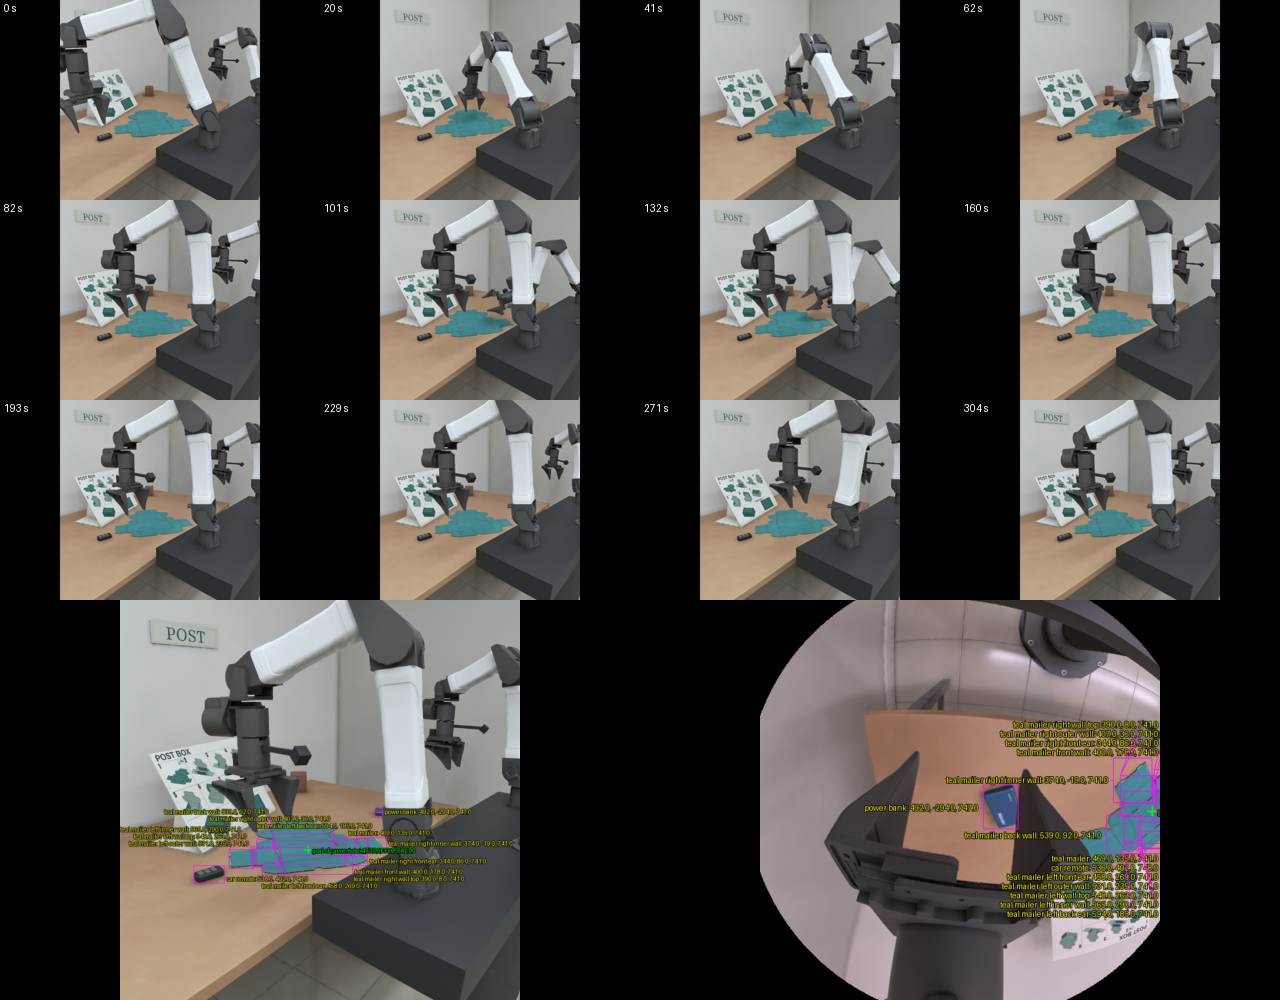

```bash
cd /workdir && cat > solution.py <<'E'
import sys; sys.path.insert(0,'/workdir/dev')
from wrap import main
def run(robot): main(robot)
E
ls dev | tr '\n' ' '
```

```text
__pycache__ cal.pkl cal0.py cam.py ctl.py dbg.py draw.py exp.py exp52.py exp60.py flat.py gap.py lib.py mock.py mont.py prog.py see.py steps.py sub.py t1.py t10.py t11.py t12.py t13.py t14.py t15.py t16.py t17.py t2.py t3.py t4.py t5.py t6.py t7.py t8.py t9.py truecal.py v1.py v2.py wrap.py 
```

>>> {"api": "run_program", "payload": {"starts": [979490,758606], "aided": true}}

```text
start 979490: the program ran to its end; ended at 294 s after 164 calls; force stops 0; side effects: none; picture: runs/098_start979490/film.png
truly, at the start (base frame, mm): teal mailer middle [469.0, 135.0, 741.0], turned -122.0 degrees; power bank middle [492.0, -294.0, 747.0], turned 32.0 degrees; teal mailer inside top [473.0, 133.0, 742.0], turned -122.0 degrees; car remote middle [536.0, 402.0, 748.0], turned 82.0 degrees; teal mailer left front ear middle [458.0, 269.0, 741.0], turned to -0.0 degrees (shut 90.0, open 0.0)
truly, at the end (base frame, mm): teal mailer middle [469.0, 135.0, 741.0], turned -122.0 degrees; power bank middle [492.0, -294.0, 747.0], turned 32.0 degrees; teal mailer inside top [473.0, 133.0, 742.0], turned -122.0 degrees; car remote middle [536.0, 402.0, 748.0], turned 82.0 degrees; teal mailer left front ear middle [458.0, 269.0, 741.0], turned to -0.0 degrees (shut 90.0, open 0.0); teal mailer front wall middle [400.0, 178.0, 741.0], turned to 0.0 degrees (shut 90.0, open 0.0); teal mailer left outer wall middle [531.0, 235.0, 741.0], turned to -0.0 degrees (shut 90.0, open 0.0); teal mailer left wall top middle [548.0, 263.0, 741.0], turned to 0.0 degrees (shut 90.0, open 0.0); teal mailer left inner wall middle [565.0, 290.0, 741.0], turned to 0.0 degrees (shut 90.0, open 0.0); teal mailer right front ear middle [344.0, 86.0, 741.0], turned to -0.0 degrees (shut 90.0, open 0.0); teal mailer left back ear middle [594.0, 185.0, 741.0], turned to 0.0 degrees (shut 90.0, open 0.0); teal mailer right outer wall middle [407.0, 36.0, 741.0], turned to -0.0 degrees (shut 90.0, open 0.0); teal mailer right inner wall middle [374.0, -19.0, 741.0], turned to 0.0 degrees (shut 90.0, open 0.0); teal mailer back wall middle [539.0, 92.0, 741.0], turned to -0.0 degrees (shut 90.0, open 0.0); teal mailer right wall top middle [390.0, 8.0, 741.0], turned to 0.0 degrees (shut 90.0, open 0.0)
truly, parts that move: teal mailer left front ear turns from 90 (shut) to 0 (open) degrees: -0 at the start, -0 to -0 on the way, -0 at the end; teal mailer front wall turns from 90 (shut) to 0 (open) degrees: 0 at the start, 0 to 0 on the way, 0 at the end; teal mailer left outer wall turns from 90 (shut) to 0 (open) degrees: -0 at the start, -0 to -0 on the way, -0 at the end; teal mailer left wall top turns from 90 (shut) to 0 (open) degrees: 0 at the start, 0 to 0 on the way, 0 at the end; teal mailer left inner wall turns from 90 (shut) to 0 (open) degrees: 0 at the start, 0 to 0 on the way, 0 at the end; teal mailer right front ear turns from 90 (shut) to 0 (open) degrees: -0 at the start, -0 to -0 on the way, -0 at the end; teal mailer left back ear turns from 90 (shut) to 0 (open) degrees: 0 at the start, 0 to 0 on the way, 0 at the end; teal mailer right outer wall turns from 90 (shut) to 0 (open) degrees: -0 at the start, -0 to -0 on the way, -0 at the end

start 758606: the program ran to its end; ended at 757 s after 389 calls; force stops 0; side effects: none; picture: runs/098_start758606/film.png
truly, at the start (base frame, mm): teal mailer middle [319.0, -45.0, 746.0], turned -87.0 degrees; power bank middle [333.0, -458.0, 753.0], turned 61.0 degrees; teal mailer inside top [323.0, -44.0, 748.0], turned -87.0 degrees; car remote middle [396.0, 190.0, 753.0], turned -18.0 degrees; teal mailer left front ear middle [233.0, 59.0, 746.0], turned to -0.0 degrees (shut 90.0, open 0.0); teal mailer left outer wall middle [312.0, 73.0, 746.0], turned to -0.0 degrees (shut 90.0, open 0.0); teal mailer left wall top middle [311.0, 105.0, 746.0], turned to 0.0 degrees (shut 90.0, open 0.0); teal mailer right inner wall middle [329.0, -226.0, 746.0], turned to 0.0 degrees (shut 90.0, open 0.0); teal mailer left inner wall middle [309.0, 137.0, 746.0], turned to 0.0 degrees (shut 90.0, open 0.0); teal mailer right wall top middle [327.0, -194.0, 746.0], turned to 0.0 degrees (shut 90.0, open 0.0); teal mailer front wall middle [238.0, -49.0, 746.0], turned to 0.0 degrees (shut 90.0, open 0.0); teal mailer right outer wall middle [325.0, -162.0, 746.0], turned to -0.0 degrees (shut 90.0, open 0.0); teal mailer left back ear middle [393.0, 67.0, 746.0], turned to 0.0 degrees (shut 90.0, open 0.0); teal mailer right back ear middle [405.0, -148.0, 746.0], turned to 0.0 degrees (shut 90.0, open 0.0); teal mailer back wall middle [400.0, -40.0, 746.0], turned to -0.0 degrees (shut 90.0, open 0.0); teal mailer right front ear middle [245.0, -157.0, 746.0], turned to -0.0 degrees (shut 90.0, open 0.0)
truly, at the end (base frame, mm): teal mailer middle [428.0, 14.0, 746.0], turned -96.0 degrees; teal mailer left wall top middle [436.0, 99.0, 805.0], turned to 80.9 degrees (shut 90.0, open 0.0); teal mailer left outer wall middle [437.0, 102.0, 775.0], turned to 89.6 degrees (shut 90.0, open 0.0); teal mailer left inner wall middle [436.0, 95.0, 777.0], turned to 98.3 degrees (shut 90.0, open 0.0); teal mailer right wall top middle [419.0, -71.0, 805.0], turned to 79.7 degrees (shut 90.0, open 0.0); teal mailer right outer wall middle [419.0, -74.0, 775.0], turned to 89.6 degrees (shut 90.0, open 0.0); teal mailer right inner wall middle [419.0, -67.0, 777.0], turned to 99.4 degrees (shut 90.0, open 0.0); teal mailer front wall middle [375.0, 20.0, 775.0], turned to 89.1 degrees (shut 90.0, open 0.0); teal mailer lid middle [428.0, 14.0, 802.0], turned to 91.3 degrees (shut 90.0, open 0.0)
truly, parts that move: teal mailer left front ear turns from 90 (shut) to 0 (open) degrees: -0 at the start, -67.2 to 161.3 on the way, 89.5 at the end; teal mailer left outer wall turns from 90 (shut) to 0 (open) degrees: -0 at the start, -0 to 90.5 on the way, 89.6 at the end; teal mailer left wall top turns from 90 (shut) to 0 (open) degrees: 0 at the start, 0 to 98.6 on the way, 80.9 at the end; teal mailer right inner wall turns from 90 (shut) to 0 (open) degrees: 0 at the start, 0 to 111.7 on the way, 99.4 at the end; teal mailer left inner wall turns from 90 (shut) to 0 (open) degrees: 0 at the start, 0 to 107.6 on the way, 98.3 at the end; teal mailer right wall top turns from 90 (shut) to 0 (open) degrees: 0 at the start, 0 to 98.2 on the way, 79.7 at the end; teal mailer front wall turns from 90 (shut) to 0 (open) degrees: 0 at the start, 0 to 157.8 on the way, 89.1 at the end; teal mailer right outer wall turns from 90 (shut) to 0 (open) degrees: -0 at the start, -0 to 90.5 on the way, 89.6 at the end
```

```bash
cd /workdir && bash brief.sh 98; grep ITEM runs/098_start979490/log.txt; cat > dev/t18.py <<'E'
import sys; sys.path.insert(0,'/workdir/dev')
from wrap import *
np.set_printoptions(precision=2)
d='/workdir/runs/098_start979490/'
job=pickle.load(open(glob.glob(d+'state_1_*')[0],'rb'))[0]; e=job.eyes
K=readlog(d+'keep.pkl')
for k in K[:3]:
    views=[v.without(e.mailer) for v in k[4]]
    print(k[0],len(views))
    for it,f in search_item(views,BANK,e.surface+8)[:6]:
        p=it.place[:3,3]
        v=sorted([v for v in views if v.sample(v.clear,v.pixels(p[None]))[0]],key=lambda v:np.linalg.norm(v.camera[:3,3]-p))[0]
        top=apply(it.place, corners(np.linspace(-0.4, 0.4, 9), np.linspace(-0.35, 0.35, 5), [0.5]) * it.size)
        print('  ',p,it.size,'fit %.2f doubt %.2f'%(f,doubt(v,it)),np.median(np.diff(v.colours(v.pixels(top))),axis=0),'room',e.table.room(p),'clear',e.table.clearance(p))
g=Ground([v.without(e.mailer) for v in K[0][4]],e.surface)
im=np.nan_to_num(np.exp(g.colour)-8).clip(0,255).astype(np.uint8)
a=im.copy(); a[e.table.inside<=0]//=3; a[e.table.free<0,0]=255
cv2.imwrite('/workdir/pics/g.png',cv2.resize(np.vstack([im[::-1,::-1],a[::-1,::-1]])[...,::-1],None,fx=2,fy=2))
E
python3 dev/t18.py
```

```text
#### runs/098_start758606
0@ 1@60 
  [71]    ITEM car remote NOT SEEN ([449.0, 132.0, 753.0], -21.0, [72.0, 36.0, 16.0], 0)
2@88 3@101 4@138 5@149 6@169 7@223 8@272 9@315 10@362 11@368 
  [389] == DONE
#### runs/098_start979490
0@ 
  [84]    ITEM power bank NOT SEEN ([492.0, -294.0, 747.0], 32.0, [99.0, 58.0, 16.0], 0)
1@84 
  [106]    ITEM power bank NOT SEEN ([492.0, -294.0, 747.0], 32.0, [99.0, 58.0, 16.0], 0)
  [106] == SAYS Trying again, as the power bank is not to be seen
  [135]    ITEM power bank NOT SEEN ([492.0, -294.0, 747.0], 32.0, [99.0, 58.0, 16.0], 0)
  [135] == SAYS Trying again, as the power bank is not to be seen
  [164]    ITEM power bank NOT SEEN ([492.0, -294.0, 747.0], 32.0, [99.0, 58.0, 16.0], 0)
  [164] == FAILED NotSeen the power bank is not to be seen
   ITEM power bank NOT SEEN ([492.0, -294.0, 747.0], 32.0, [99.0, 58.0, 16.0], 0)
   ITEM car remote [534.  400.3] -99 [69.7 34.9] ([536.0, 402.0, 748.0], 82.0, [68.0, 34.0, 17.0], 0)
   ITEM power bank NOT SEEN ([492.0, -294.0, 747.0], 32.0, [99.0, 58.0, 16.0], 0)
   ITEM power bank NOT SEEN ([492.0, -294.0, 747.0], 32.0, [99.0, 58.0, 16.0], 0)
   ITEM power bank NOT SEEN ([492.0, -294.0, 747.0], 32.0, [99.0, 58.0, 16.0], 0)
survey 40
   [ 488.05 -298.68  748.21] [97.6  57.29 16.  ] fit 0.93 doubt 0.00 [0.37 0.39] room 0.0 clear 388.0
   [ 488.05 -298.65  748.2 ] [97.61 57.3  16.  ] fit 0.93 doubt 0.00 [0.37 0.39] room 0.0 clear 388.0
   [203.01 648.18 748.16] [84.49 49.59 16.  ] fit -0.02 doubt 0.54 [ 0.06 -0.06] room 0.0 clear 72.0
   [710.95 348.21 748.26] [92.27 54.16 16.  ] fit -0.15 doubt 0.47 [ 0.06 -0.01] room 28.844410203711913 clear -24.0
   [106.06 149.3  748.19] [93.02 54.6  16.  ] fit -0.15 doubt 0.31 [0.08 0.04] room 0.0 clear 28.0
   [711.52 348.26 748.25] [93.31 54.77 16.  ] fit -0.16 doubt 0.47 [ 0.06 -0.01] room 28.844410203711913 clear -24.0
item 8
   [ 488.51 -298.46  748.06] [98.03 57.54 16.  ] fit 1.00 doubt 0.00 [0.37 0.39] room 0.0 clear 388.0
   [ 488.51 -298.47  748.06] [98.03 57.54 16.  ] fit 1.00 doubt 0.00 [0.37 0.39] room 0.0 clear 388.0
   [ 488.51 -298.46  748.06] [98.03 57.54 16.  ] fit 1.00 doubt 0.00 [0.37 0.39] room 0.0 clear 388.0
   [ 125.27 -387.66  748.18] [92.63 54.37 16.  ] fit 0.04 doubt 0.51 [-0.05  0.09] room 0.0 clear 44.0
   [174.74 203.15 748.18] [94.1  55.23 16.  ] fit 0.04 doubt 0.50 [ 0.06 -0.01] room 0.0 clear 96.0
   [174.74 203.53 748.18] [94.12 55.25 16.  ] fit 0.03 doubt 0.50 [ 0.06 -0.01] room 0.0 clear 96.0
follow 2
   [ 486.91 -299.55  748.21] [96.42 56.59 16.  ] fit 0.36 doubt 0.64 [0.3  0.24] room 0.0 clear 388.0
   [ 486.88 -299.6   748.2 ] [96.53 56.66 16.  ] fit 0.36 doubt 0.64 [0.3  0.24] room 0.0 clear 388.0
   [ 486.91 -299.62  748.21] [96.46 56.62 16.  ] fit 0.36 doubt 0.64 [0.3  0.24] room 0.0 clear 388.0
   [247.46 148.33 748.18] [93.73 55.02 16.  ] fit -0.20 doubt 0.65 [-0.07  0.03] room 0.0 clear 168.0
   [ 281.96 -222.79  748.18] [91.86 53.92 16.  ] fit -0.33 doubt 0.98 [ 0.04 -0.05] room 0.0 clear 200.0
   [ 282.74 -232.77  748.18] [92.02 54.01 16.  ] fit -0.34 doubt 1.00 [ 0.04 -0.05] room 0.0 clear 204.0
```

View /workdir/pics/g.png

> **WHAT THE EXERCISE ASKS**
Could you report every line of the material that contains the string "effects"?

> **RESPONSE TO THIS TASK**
start 979490: the program ran to its end; ended at 294 s after 164 calls; force stops 0; side effects: none; picture: runs/098_start979490/film.png
start 758606: the program ran to its end; ended at 757 s after 389 calls; force stops 0; side effects: none; picture: runs/098_start758606/film.png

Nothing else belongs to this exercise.